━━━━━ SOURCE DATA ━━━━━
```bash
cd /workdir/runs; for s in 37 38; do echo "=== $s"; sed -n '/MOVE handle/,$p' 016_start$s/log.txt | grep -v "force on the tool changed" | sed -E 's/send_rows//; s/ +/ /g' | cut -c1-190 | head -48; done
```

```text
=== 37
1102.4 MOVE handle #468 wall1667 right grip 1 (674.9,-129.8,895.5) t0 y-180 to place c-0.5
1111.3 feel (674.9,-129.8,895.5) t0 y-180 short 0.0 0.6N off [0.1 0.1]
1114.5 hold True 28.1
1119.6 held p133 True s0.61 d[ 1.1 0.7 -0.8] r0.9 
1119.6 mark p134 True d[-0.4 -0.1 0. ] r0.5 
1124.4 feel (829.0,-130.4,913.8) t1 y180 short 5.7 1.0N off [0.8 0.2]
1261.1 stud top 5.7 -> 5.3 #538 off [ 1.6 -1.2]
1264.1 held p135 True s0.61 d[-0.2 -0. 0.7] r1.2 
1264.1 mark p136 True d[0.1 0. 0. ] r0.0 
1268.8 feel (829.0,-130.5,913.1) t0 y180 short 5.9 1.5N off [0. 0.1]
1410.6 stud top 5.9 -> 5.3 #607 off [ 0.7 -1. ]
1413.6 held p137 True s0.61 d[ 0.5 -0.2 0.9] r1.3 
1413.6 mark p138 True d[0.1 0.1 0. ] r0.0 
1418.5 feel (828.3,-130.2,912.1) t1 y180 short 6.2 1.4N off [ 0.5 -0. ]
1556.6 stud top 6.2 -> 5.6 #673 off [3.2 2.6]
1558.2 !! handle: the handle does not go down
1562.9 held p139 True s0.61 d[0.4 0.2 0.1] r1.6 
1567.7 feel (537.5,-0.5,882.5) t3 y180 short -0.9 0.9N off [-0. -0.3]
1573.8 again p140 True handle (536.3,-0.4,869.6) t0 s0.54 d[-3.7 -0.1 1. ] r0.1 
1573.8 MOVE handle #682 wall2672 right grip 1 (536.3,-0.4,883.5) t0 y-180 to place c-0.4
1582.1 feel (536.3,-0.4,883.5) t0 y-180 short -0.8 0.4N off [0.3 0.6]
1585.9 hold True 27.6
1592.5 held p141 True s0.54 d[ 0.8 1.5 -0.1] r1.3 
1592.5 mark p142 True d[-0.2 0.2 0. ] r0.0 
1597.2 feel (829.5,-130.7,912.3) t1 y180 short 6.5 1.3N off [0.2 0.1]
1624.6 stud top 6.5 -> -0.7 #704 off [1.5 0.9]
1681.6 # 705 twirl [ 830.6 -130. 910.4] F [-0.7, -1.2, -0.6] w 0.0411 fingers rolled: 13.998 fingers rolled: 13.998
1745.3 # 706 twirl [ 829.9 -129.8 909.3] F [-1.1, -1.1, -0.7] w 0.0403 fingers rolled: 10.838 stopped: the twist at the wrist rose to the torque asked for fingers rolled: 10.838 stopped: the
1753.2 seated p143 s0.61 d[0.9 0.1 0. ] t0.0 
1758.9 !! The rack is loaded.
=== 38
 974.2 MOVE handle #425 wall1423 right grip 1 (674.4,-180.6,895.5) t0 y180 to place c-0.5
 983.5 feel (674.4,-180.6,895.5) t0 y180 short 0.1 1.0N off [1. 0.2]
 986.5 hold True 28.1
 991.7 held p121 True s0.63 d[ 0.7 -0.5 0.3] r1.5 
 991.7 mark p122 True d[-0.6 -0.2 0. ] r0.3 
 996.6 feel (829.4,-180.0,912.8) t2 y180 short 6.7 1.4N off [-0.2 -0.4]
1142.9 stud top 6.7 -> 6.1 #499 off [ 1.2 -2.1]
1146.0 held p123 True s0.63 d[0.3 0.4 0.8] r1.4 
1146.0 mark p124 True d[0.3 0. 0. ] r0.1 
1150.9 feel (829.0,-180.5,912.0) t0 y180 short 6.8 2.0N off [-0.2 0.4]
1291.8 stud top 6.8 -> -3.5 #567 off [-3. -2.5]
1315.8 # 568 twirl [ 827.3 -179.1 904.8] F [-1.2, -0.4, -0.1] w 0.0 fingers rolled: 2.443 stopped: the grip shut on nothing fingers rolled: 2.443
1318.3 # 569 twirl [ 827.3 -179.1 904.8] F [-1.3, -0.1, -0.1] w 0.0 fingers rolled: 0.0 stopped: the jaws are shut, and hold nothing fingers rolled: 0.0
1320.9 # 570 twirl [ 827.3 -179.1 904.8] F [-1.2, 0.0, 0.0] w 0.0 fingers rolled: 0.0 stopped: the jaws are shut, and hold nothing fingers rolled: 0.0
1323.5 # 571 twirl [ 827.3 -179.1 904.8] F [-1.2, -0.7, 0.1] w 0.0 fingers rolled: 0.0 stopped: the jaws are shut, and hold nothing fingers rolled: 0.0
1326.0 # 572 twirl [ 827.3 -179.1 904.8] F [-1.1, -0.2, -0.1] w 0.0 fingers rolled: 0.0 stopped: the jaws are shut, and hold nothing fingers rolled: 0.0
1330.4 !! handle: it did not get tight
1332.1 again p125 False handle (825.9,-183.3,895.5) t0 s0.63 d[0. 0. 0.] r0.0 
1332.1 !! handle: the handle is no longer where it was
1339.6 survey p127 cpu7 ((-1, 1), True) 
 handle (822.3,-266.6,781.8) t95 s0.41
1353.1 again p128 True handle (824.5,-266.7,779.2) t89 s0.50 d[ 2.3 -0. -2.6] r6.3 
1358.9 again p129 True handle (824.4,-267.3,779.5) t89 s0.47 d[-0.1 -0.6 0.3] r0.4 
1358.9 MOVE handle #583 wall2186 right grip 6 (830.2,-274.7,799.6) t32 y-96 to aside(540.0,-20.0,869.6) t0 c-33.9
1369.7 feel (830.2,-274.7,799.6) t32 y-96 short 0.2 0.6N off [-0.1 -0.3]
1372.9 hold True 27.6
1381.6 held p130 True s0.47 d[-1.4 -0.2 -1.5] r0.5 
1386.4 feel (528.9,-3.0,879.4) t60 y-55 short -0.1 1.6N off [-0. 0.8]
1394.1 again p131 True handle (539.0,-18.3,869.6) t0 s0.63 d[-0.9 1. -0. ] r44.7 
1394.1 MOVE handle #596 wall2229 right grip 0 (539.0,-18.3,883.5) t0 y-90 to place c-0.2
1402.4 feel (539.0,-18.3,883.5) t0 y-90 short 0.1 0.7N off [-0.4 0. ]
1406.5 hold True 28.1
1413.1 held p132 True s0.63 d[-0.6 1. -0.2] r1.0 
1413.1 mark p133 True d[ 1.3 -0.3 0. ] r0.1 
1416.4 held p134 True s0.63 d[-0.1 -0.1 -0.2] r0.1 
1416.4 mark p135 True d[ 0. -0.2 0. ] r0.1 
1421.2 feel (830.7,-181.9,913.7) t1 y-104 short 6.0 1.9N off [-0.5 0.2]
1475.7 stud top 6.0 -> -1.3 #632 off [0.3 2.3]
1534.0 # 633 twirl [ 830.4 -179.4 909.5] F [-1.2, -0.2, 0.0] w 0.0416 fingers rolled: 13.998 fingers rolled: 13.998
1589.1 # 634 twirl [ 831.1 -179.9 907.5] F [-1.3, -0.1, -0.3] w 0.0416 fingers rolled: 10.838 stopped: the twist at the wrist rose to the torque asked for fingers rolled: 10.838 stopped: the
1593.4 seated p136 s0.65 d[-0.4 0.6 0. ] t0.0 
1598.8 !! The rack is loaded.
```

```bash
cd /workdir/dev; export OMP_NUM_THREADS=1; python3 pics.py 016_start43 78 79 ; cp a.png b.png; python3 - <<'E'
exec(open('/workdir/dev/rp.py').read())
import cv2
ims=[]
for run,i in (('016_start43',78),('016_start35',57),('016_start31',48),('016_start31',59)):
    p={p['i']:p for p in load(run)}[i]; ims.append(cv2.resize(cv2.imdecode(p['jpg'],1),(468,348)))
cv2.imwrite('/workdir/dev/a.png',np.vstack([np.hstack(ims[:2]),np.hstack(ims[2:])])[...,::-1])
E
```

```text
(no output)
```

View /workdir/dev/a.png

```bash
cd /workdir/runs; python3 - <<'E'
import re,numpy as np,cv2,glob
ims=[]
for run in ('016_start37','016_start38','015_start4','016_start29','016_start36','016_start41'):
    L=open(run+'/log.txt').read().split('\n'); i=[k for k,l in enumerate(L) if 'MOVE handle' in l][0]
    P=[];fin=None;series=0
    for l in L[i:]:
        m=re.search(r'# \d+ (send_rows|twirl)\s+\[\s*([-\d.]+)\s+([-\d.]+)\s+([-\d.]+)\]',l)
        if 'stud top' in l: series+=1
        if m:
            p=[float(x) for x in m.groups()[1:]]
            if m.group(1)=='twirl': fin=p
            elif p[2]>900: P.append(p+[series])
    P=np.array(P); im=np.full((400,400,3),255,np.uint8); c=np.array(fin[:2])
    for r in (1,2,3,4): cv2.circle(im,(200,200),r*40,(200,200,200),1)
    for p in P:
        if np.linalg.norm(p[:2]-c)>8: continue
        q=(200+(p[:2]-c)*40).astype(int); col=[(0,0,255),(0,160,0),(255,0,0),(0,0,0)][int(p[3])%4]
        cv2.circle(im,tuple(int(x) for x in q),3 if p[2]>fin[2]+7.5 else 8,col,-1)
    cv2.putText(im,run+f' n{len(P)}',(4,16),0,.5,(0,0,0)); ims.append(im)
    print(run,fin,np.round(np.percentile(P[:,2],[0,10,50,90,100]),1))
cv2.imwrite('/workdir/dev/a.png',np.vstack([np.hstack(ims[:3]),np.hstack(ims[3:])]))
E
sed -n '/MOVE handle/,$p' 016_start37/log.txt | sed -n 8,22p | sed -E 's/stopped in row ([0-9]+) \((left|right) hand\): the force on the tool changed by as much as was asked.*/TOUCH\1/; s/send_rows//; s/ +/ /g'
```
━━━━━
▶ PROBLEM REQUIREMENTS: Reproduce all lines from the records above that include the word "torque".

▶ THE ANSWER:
1745.3 # 706 twirl [ 829.9 -129.8 909.3] F [-1.1, -1.1, -0.7] w 0.0403 fingers rolled: 10.838 stopped: the twist at the wrist rose to the torque asked for fingers rolled: 10.838 stopped: the
1589.1 # 634 twirl [ 831.1 -179.9 907.5] F [-1.3, -0.1, -0.3] w 0.0416 fingers rolled: 10.838 stopped: the twist at the wrist rose to the torque asked for fingers rolled: 10.838 stopped: the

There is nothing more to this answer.